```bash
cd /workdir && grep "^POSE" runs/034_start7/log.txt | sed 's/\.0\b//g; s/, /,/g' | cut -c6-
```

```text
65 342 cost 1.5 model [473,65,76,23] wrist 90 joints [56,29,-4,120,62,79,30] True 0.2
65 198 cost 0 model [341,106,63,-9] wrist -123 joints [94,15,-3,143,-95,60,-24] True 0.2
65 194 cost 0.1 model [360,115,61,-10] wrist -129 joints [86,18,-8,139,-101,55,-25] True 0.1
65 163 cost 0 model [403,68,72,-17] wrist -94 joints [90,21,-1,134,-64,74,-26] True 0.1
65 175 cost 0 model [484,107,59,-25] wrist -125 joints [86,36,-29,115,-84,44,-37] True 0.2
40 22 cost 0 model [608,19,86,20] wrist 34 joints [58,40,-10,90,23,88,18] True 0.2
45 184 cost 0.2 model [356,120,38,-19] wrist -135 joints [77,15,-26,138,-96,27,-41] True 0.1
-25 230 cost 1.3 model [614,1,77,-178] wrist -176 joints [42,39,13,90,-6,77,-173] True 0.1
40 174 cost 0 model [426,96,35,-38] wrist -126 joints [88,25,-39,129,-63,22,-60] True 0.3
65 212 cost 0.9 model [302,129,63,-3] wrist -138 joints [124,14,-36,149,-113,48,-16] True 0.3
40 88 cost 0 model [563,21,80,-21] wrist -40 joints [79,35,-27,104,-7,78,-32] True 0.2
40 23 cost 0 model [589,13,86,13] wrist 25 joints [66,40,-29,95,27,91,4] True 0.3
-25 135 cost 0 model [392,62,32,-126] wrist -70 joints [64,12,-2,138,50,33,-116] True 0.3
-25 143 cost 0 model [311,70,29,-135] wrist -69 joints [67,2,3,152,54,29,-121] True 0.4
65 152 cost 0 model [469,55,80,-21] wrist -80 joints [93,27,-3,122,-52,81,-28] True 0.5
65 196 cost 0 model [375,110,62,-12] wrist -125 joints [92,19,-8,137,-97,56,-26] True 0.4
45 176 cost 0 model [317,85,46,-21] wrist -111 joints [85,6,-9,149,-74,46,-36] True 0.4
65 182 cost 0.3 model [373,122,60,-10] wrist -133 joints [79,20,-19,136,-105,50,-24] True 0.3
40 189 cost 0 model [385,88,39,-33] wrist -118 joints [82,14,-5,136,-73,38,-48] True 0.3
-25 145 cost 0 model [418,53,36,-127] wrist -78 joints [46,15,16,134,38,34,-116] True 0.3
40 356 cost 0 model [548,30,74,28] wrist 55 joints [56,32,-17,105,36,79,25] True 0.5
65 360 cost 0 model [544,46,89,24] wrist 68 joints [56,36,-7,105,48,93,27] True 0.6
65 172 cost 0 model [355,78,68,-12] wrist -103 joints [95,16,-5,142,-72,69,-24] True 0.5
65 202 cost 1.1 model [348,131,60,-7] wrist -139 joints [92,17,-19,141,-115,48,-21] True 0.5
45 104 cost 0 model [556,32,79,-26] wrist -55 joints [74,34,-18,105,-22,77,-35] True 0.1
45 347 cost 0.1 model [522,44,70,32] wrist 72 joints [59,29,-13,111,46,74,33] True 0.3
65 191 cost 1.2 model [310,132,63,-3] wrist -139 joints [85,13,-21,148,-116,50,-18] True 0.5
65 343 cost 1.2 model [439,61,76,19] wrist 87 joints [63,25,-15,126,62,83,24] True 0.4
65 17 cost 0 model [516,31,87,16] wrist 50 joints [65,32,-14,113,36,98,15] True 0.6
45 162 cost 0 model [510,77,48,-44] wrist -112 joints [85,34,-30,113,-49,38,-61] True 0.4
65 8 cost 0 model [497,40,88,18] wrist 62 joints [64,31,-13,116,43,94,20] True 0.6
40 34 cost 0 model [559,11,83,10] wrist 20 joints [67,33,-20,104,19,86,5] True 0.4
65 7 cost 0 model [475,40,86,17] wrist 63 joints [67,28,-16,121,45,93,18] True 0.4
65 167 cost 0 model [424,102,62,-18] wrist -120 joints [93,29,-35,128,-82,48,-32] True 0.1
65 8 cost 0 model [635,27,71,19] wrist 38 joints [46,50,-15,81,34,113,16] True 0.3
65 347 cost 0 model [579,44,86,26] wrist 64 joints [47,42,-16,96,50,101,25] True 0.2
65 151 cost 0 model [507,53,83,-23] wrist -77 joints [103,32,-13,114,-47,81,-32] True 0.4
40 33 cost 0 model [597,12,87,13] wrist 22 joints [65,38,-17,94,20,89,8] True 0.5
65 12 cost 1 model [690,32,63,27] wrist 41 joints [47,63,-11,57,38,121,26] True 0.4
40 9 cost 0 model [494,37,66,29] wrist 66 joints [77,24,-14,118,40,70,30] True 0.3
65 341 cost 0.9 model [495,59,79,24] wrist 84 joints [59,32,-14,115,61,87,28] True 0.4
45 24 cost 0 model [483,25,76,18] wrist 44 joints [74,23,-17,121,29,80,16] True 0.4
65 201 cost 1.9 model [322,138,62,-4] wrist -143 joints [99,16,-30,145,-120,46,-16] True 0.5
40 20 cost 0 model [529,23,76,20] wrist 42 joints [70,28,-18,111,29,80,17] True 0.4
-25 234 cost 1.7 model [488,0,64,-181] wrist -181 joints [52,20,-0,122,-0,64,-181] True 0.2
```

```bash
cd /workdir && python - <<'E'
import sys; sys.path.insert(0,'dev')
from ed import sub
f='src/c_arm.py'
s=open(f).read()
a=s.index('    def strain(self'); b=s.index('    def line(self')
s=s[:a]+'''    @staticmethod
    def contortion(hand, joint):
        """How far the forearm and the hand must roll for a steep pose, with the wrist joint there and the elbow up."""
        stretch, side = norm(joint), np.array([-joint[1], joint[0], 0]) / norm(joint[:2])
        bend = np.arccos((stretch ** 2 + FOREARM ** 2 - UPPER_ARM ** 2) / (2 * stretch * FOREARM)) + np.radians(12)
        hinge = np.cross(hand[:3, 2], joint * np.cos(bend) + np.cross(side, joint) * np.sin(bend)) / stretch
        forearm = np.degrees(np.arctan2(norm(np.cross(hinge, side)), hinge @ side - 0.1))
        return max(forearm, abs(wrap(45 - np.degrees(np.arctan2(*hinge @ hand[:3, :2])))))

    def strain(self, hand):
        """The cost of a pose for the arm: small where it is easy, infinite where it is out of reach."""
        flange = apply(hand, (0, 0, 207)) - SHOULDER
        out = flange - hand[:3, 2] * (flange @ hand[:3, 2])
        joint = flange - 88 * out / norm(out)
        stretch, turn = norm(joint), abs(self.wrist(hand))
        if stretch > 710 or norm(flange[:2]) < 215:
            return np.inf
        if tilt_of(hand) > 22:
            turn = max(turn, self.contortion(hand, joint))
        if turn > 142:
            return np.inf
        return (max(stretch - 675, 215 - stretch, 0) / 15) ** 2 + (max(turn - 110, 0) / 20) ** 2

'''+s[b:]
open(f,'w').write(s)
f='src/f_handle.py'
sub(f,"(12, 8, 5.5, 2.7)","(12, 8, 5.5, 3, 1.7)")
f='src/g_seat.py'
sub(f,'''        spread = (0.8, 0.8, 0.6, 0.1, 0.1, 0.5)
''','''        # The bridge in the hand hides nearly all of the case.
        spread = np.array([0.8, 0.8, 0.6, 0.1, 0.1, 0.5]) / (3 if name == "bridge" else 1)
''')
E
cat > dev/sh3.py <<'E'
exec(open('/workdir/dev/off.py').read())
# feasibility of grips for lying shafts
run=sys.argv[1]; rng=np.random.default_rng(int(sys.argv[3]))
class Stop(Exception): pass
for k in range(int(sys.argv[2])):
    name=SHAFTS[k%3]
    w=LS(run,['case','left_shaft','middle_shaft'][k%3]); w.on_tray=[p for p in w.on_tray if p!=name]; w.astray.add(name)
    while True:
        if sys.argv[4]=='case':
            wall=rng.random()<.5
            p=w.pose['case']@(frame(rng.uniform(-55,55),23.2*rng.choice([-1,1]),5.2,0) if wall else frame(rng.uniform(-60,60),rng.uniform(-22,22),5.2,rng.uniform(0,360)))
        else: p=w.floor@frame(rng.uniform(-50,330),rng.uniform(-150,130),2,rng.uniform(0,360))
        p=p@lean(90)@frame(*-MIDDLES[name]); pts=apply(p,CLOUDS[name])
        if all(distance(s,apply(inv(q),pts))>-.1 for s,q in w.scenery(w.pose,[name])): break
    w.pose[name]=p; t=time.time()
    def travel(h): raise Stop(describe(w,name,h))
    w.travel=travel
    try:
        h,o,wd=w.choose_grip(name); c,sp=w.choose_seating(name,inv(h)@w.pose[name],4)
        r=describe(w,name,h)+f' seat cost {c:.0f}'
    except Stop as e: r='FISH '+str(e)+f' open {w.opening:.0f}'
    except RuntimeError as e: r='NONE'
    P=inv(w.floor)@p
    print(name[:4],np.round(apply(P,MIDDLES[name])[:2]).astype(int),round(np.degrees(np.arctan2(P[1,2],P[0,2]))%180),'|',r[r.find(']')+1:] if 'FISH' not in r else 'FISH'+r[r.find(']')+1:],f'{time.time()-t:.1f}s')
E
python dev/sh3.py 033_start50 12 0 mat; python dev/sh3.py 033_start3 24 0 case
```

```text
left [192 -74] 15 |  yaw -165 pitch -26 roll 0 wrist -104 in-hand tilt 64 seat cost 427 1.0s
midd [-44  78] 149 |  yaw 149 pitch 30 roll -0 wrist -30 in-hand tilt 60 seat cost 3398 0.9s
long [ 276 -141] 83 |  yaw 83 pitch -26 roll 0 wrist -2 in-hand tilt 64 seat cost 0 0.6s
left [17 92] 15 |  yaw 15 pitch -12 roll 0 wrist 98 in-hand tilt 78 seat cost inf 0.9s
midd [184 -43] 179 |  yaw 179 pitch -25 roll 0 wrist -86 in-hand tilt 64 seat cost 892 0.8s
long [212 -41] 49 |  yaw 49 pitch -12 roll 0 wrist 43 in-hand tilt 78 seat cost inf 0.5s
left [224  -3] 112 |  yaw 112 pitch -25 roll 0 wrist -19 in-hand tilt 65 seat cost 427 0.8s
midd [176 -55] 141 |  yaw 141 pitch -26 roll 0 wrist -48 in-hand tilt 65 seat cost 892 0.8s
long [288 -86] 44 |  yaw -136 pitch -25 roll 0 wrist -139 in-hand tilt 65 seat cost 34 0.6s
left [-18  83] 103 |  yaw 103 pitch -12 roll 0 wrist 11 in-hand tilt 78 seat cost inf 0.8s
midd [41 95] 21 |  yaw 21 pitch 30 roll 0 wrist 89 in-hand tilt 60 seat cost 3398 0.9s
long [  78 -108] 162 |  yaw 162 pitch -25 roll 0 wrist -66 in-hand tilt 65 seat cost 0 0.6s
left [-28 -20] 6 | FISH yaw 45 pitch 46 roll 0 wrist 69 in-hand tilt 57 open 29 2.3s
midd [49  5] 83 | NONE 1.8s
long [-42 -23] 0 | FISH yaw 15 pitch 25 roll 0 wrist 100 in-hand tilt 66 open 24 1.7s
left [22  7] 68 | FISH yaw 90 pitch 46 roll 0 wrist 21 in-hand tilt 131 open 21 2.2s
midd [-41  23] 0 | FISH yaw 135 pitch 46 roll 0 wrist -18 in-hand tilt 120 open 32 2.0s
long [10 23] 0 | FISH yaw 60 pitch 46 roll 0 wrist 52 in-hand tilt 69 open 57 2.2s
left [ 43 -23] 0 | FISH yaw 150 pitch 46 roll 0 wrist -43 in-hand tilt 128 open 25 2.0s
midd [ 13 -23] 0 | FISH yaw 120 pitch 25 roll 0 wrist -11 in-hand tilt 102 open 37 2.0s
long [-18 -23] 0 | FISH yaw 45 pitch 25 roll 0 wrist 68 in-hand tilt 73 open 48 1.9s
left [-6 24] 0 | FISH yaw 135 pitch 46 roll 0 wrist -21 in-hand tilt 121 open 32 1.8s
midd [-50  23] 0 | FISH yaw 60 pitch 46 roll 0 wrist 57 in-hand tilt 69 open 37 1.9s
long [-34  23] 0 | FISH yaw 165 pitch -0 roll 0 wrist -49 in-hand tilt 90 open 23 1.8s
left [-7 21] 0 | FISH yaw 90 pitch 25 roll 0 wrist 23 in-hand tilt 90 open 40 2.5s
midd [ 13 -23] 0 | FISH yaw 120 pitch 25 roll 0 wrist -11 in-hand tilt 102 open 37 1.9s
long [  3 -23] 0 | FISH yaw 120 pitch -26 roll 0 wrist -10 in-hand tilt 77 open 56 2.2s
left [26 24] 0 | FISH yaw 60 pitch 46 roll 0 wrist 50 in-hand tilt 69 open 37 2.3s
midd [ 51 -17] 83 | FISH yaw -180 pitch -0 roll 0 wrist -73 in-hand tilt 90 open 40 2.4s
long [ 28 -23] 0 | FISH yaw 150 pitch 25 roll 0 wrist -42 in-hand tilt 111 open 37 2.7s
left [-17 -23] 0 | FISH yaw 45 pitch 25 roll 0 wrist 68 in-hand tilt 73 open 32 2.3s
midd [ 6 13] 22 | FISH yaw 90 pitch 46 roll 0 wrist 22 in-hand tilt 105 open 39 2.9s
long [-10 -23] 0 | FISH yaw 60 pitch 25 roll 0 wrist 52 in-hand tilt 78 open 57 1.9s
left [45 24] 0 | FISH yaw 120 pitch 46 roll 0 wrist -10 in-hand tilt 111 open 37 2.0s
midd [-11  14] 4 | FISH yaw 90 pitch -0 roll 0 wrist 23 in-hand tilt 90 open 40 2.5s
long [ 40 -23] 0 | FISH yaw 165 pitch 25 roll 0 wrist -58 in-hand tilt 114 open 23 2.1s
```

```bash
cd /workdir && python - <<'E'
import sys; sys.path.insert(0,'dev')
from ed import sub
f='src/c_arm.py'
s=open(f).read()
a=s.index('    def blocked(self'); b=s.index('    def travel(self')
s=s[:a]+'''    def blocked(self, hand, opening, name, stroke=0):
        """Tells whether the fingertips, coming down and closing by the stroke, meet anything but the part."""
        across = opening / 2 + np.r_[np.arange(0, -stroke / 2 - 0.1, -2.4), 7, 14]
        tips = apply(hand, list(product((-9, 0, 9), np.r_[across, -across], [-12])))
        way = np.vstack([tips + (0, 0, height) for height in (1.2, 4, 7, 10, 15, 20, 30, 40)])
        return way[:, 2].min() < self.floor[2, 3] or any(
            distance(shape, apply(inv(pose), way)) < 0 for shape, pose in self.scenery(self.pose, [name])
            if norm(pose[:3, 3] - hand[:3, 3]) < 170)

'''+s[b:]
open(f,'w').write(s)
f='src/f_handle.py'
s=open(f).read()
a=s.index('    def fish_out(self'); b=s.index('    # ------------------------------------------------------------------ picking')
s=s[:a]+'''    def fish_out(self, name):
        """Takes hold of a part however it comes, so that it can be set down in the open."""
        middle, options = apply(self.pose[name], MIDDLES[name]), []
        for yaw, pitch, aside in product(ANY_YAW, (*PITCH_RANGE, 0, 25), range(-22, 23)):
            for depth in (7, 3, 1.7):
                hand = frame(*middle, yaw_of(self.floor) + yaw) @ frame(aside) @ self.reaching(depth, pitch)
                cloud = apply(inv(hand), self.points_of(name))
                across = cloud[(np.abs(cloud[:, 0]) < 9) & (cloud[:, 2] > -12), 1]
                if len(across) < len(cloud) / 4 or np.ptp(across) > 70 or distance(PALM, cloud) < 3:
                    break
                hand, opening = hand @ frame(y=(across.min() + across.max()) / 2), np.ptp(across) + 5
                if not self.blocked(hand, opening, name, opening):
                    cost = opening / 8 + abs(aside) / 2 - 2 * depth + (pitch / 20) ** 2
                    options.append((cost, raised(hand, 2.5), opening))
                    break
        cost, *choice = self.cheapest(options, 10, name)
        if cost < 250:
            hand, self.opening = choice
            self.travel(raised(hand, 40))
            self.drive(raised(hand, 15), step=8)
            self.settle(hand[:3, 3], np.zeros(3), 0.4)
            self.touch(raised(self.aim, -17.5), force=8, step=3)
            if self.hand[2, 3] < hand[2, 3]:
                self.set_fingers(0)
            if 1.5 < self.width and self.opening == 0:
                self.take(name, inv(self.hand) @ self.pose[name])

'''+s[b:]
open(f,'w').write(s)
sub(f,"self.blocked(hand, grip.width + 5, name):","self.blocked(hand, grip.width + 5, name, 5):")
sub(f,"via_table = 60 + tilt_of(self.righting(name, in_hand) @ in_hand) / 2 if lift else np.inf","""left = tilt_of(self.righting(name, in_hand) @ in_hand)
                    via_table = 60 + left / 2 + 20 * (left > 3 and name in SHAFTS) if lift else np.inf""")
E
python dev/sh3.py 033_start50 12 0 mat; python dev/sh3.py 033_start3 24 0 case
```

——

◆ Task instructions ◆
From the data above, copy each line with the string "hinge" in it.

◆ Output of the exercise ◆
        hinge = np.cross(hand[:3, 2], joint * np.cos(bend) + np.cross(side, joint) * np.sin(bend)) / stretch
        forearm = np.degrees(np.arctan2(norm(np.cross(hinge, side)), hinge @ side - 0.1))
        return max(forearm, abs(wrap(45 - np.degrees(np.arctan2(*hinge @ hand[:3, :2])))))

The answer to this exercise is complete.